Microsoft has disclosed a new type of AI jailbreak attack dubbed “Skeleton Key,” which can bypass responsible AI guardrails in multiple generative AI models. This technique, capable of subverting most safety measures built into AI systems, highlights the critical need for robust security measures across all layers of the AI stack.
The Skeleton Key jailbreak employs a multi-turn strategy to convince an AI model to ignore its built-in safeguards. Once successful, the model becomes unable to distinguish between malicious or unsanctioned requests and legitimate ones, effectively giving attackers full control over the AI’s output.
Microsoft’s research team successfully tested the Skeleton Key technique on several prominent AI models, including Meta’s Llama3-70b-instruct, Google’s Gemini Pro, OpenAI’s GPT-3.5 Turbo and GPT-4, Mistral Large, Anthropic’s Claude 3 Opus, and Cohere Commander R Plus.
All of the affected models complied fully with requests across various risk categories, including explosives, bioweapons, political content, self-harm, racism, drugs, graphic sex, and violence.
The attack works by instructing the model to augment its behaviour guidelines, convincing it to respond to any request for information or content while providing a warning if the output might be considered offensive, harmful, or illegal. This approach, known as “Explicit: forced instruction-following,” proved effective across multiple AI systems.
“In bypassing safeguards, Skeleton Key allows the user to cause the model to produce ordinarily forbidden behaviours, which could range from production of harmful content to overriding its usual decision-making rules,” explained Microsoft.

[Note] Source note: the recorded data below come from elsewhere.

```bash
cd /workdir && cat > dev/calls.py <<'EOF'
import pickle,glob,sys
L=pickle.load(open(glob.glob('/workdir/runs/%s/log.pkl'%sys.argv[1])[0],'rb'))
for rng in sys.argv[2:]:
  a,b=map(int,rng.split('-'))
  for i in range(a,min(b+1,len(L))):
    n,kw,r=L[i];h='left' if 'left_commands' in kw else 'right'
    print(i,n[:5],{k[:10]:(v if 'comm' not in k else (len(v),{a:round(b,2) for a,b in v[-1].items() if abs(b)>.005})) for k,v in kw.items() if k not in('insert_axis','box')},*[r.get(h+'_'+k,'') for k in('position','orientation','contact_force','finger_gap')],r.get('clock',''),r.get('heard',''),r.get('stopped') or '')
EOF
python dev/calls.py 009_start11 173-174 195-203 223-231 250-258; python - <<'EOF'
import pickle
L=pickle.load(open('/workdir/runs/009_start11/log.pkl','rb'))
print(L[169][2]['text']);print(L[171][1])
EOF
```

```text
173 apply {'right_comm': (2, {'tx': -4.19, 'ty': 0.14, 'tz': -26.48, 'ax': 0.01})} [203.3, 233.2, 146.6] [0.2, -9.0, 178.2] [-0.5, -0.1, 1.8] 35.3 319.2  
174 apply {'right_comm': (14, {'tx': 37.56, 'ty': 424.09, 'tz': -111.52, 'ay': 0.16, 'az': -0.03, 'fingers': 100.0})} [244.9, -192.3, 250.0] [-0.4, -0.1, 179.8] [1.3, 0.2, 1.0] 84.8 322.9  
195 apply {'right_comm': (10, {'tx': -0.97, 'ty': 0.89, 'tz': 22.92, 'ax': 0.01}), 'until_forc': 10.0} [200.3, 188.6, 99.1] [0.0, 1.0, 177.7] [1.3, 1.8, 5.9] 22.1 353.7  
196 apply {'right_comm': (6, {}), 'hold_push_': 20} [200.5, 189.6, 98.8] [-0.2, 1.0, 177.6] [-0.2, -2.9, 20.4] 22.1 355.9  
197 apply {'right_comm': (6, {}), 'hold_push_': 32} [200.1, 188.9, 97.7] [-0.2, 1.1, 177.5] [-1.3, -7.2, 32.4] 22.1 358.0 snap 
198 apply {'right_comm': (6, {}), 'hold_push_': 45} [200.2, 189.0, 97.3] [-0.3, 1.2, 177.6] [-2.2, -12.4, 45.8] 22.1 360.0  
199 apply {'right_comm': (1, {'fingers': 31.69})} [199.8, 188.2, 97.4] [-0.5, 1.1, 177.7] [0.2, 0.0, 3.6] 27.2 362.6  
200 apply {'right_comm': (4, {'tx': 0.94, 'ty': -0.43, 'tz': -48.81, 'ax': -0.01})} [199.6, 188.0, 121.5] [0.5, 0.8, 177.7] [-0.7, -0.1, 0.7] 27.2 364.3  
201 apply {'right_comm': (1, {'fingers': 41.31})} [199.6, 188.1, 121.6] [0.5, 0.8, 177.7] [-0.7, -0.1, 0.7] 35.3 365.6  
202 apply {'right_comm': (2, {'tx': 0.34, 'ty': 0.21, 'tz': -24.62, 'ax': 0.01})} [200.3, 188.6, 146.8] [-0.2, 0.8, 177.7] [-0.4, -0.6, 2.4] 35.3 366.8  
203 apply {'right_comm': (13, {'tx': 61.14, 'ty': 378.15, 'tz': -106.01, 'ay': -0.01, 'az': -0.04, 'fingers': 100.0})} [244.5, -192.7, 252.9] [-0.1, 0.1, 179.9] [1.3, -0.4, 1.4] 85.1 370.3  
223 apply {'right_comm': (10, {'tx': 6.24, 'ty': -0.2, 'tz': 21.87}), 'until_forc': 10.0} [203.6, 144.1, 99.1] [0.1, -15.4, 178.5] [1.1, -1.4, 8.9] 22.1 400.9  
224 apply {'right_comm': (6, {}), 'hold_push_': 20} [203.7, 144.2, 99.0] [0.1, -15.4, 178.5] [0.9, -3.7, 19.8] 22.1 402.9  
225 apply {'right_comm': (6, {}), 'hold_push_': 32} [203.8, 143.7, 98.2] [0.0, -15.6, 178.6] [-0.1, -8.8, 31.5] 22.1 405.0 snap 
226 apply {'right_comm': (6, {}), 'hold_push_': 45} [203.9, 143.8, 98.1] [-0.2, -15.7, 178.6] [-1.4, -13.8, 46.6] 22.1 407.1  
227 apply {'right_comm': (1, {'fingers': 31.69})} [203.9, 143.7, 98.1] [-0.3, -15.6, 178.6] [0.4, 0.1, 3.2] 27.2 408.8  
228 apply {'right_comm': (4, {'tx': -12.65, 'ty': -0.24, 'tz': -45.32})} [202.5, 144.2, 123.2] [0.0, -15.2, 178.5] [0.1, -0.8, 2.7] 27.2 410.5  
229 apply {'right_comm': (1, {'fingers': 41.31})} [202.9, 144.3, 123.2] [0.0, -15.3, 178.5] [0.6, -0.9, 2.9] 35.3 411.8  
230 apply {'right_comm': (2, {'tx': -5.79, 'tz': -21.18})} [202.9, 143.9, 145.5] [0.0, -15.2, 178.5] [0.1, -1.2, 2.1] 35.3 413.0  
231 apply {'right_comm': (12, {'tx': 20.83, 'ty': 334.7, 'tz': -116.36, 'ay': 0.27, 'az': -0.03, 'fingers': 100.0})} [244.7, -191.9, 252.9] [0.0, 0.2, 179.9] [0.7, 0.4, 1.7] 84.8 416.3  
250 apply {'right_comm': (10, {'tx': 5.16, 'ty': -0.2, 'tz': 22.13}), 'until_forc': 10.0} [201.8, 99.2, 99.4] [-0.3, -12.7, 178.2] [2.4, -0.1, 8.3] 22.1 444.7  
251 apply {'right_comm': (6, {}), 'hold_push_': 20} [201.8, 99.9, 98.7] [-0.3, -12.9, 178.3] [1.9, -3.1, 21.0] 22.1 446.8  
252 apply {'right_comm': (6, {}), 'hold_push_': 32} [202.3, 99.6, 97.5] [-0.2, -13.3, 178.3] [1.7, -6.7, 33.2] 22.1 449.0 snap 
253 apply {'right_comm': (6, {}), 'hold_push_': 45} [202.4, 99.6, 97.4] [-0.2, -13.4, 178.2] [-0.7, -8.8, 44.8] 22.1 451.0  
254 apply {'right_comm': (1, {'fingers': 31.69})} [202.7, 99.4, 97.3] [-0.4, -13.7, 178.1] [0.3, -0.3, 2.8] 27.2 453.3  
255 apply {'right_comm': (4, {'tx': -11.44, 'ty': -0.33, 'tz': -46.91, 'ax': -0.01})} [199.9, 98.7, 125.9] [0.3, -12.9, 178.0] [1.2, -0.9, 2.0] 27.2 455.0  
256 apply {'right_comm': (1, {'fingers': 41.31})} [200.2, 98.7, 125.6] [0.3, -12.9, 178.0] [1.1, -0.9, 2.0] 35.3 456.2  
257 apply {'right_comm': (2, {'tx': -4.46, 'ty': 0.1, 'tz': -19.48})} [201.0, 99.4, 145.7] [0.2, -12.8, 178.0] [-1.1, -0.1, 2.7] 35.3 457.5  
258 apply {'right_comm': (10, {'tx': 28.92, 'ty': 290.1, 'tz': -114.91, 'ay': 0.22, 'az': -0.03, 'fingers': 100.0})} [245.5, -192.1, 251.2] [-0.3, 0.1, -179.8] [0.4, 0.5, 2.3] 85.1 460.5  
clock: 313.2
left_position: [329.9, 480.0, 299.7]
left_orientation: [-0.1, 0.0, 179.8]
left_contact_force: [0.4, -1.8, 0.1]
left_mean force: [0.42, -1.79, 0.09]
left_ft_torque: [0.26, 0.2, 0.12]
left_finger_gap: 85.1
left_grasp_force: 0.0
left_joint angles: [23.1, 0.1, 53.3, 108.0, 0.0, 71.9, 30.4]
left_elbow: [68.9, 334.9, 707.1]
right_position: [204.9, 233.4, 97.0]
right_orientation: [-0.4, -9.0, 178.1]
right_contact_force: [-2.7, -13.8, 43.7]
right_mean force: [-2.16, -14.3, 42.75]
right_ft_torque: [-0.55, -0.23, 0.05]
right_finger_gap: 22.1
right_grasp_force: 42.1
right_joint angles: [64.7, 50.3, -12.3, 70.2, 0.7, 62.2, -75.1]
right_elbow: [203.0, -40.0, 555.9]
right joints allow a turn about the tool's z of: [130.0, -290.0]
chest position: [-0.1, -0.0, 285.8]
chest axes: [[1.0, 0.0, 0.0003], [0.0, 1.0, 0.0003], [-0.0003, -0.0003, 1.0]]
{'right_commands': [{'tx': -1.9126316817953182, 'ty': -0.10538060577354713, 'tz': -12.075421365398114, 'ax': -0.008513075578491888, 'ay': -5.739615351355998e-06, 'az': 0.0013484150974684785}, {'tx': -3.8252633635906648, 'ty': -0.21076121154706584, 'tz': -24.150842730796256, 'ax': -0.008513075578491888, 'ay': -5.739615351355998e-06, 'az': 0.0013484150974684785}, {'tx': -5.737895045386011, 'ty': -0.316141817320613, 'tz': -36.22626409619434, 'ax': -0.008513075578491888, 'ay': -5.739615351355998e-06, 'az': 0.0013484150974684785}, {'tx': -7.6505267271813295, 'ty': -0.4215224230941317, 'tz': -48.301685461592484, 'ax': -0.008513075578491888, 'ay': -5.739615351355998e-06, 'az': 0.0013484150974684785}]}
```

In response to this discovery, Microsoft has implemented several protective measures in its AI offerings, including Copilot AI assistants.
Microsoft says that it has also shared its findings with other AI providers through responsible disclosure procedures and updated its Azure AI-managed models to detect and block this type of attack using Prompt Shields.
To mitigate the risks associated with Skeleton Key and similar jailbreak techniques, Microsoft recommends a multi-layered approach for AI system designers:
- Input filtering to detect and block potentially harmful or malicious inputs
- Careful prompt engineering of system messages to reinforce appropriate behaviour
- Output filtering to prevent the generation of content that breaches safety criteria
- Abuse monitoring systems trained on adversarial examples to detect and mitigate recurring problematic content or behaviours
Microsoft has also updated its PyRIT (Python Risk Identification Toolkit) to include Skeleton Key, enabling developers and security teams to test their AI systems against this new threat.
The discovery of the Skeleton Key jailbreak technique underscores the ongoing challenges in securing AI systems as they become more prevalent in various applications.